Mr. Singh’s wife Kiran Choudhry, a two-time Haryana Cabinet Minister and former Congress Legislative Party leader, and the couple’s daughter, Shruti, a former Bhiwani-Mahendragarh Lok Sabha MP, have mostly remained politically confined to the family’s traditional stronghold of Bhiwani.

Known for his political acumen, Bhajan Lal too floated his own party in 2007, the Haryana Janhit Congress, after the Congress preferred Bhupinder Singh Hooda over him for the chief ministership in 2005. Eventually, his son Kuldeep Bishnoi merged the party with the Congress in 2016, but joined the BJP in 2022 after he was overlooked for the post of party’s State president. Contesting on the Congress’ symbol, Mr. Bishnoi’s son Bhavya Bishnoi, who is currently the BJP’s Adampur MLA, finished a distant third in the Hisar Lok Sabha election in 2019. Bhajan Lal’s second son, Chander Mohan, who made headlines for changing his religion and marrying advocate Anuradha Bali alias Fiza, is with the Congress.

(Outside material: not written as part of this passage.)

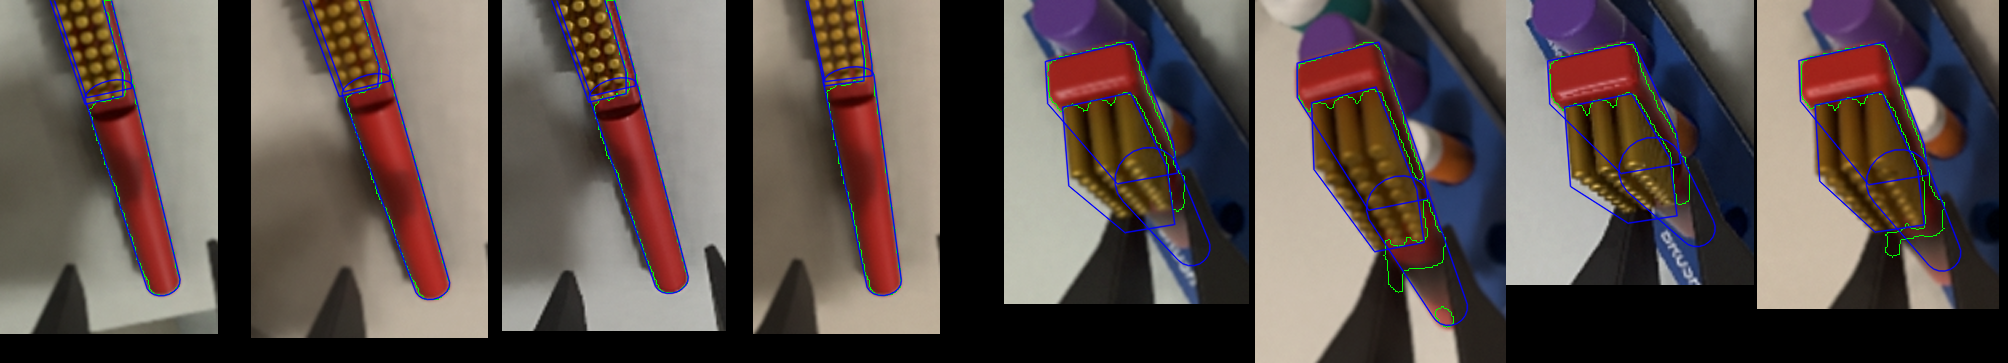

Struggling to remain relevant in the State politics following the split in Indian National Lok Dal (INLD) and the formation of Jannayak Janta Party (JJP) in 2018, the Chautalas, the political heirs of Chaudhary Devi Lal, are confined to only two Lok Sabha seats. Making it a contest within the family, the JJP’s Naina Chautala and the INLD’s Sunaina Chautala, who are sisters-in-law, are up against their father-in-law Mr. Ranjit Chautala in the Hisar Lok Sabha seat. INLD’s secretary-general and the party’s lone MLA, Abhay Chautala, grandson of Chaudhary Devi Lal, is caught in a triangular fight in Kurukshetra with the Aam Aadmi Party’s (AAP) Sushil Gupta, a joint candidate of the INDIA bloc, and the BJP’s Naveen Jindal.

Though the JJP and the INLD have fielded 10 and six Lok Sabha candidates each, it’s a direct contest between the Congress and the BJP on all ten Lok Sabha seats in Haryana.

An iconic farmer leader, Chaudhary Devi Lal was the Deputy Prime Minister of India in 1990-91.

Rajendra Sharma, Head, Department of Political Science, Maharishi Dayanand University, said the political decline of the three Lal families had begun long back, but the denial of Lok Sabha tickets to the families of Bansi Lal and Bhajan Lal marked the end of their political influence in the State’s politics. “The rise of Bhupinder Singh Hooda in the Congress in 2005, and the BJP forming its first simple majority government in 2014, marked the beginning of the decline of the political influence of Bhajan Lal and the Chautalas. Ms. Shruti Choudhry losing the previous Lok Sabha election in 2019 indicated the decline of the political influence of Bansi Lal’s family. Now, the three families seem to be fighting to protect their small pocket boroughs,” Prof. Sharma said.

The focus on this election has shifted to the Hoodas. It has to be seen whether Mr. Bhupinder Singh Hooda manages to pass on his political baton to his son and Rajya Sabha MP Deepender Hooda, or if the Hoodas too get pushed to the political margins, Prof. Sharma said.